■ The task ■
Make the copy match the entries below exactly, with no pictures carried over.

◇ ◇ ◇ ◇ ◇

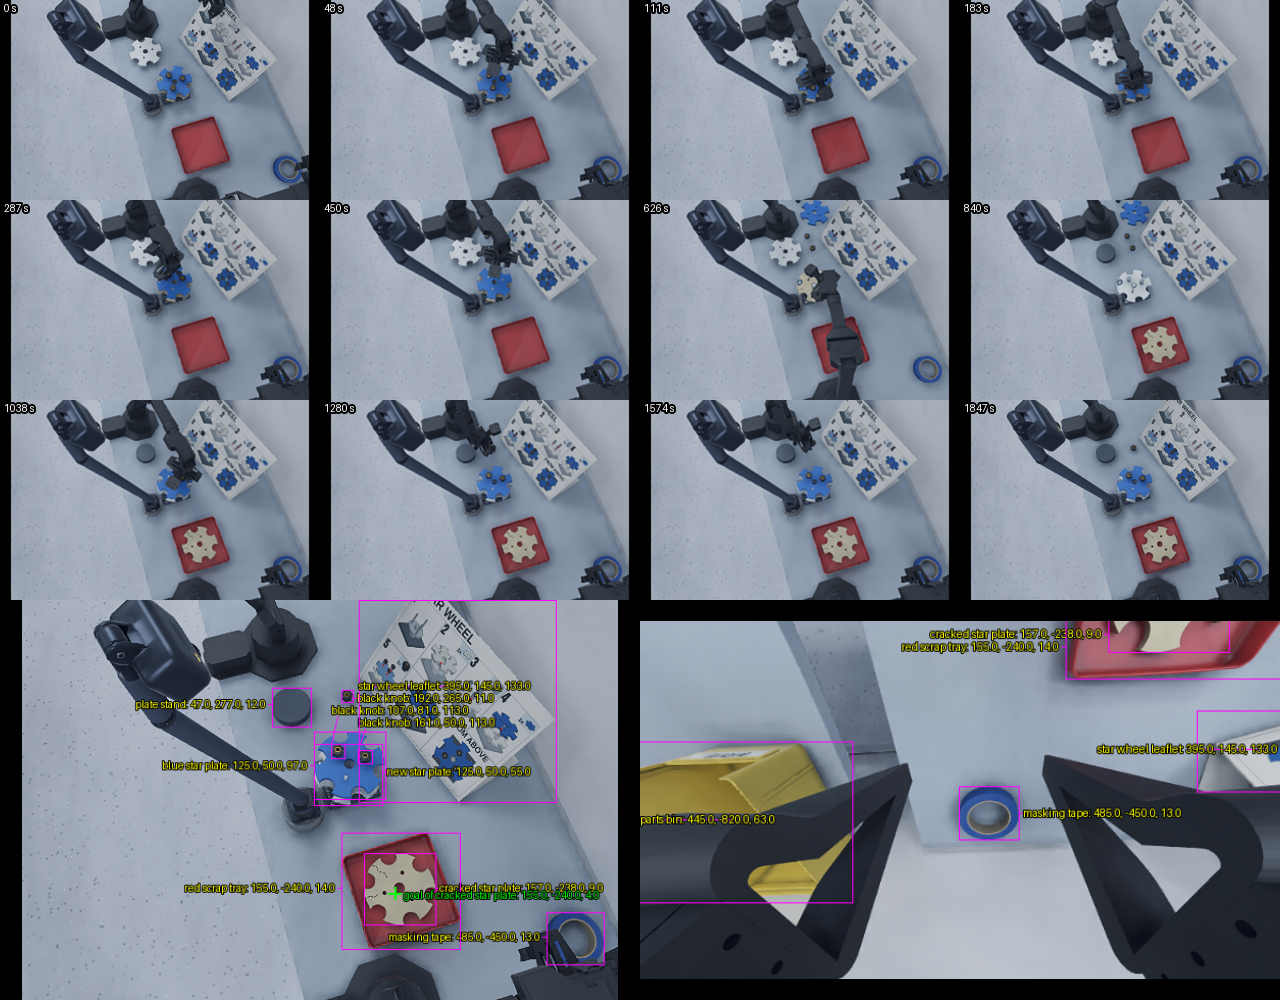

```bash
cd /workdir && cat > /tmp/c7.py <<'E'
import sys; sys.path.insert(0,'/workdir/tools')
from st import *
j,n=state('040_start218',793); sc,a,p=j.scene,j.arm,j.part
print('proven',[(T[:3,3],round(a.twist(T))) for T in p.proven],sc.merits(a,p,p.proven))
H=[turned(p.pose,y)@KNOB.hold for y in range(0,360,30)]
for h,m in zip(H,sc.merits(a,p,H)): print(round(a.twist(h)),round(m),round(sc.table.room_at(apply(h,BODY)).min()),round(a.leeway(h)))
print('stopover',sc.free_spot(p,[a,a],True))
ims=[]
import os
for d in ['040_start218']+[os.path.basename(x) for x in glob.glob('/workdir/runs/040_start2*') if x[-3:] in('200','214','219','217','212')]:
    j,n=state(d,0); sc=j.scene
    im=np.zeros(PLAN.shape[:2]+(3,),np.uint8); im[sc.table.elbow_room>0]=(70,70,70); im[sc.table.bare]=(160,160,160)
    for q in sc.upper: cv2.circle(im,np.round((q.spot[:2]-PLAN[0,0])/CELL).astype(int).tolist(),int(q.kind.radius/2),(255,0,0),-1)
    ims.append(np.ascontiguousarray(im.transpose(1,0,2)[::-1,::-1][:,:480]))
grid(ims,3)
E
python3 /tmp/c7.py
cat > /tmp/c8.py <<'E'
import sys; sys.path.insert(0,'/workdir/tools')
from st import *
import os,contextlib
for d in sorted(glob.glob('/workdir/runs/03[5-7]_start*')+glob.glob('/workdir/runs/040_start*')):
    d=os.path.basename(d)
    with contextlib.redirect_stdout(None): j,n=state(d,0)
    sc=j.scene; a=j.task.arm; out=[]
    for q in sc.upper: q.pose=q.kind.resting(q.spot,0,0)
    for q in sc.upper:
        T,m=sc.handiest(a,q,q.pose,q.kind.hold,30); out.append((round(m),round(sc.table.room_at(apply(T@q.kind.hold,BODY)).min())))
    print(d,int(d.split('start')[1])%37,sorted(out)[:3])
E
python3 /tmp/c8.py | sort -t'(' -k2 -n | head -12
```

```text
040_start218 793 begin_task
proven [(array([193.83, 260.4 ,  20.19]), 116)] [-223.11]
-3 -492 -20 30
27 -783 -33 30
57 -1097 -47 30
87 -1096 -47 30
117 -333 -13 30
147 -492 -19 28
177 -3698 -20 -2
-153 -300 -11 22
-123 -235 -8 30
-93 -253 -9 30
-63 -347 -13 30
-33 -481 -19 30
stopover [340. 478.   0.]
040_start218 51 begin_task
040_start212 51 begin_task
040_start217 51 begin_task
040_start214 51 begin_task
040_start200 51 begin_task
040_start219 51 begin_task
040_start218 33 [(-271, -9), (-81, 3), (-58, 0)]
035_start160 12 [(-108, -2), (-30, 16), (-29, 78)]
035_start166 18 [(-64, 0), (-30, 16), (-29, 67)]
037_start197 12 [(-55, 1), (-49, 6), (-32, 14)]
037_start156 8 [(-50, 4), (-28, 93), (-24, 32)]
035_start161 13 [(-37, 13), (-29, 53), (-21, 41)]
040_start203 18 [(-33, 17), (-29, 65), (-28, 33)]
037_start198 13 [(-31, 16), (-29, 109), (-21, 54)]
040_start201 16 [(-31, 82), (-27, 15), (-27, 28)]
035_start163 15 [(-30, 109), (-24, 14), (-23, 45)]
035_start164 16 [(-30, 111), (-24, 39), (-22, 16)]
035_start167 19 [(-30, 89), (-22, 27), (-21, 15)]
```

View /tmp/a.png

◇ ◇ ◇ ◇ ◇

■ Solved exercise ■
```bash
cd /workdir && cat > /tmp/c7.py <<'E'
import sys; sys.path.insert(0,'/workdir/tools')
from st import *
j,n=state('040_start218',793); sc,a,p=j.scene,j.arm,j.part
print('proven',[(T[:3,3],round(a.twist(T))) for T in p.proven],sc.merits(a,p,p.proven))
H=[turned(p.pose,y)@KNOB.hold for y in range(0,360,30)]
for h,m in zip(H,sc.merits(a,p,H)): print(round(a.twist(h)),round(m),round(sc.table.room_at(apply(h,BODY)).min()),round(a.leeway(h)))
print('stopover',sc.free_spot(p,[a,a],True))
ims=[]
import os
for d in ['040_start218']+[os.path.basename(x) for x in glob.glob('/workdir/runs/040_start2*') if x[-3:] in('200','214','219','217','212')]:
    j,n=state(d,0); sc=j.scene
    im=np.zeros(PLAN.shape[:2]+(3,),np.uint8); im[sc.table.elbow_room>0]=(70,70,70); im[sc.table.bare]=(160,160,160)
    for q in sc.upper: cv2.circle(im,np.round((q.spot[:2]-PLAN[0,0])/CELL).astype(int).tolist(),int(q.kind.radius/2),(255,0,0),-1)
    ims.append(np.ascontiguousarray(im.transpose(1,0,2)[::-1,::-1][:,:480]))
grid(ims,3)
E
python3 /tmp/c7.py
cat > /tmp/c8.py <<'E'
import sys; sys.path.insert(0,'/workdir/tools')
from st import *
import os,contextlib
for d in sorted(glob.glob('/workdir/runs/03[5-7]_start*')+glob.glob('/workdir/runs/040_start*')):
    d=os.path.basename(d)
    with contextlib.redirect_stdout(None): j,n=state(d,0)
    sc=j.scene; a=j.task.arm; out=[]
    for q in sc.upper: q.pose=q.kind.resting(q.spot,0,0)
    for q in sc.upper:
        T,m=sc.handiest(a,q,q.pose,q.kind.hold,30); out.append((round(m),round(sc.table.room_at(apply(T@q.kind.hold,BODY)).min())))
    print(d,int(d.split('start')[1])%37,sorted(out)[:3])
E
python3 /tmp/c8.py | sort -t'(' -k2 -n | head -12
```

```text
040_start218 793 begin_task
proven [(array([193.83, 260.4 ,  20.19]), 116)] [-223.11]
-3 -492 -20 30
27 -783 -33 30
57 -1097 -47 30
87 -1096 -47 30
117 -333 -13 30
147 -492 -19 28
177 -3698 -20 -2
-153 -300 -11 22
-123 -235 -8 30
-93 -253 -9 30
-63 -347 -13 30
-33 -481 -19 30
stopover [340. 478.   0.]
040_start218 51 begin_task
040_start212 51 begin_task
040_start217 51 begin_task
040_start214 51 begin_task
040_start200 51 begin_task
040_start219 51 begin_task
040_start218 33 [(-271, -9), (-81, 3), (-58, 0)]
035_start160 12 [(-108, -2), (-30, 16), (-29, 78)]
035_start166 18 [(-64, 0), (-30, 16), (-29, 67)]
037_start197 12 [(-55, 1), (-49, 6), (-32, 14)]
037_start156 8 [(-50, 4), (-28, 93), (-24, 32)]
035_start161 13 [(-37, 13), (-29, 53), (-21, 41)]
040_start203 18 [(-33, 17), (-29, 65), (-28, 33)]
037_start198 13 [(-31, 16), (-29, 109), (-21, 54)]
040_start201 16 [(-31, 82), (-27, 15), (-27, 28)]
035_start163 15 [(-30, 109), (-24, 14), (-23, 45)]
035_start164 16 [(-30, 111), (-24, 39), (-22, 16)]
035_start167 19 [(-30, 89), (-22, 27), (-21, 15)]
```

View /tmp/a.png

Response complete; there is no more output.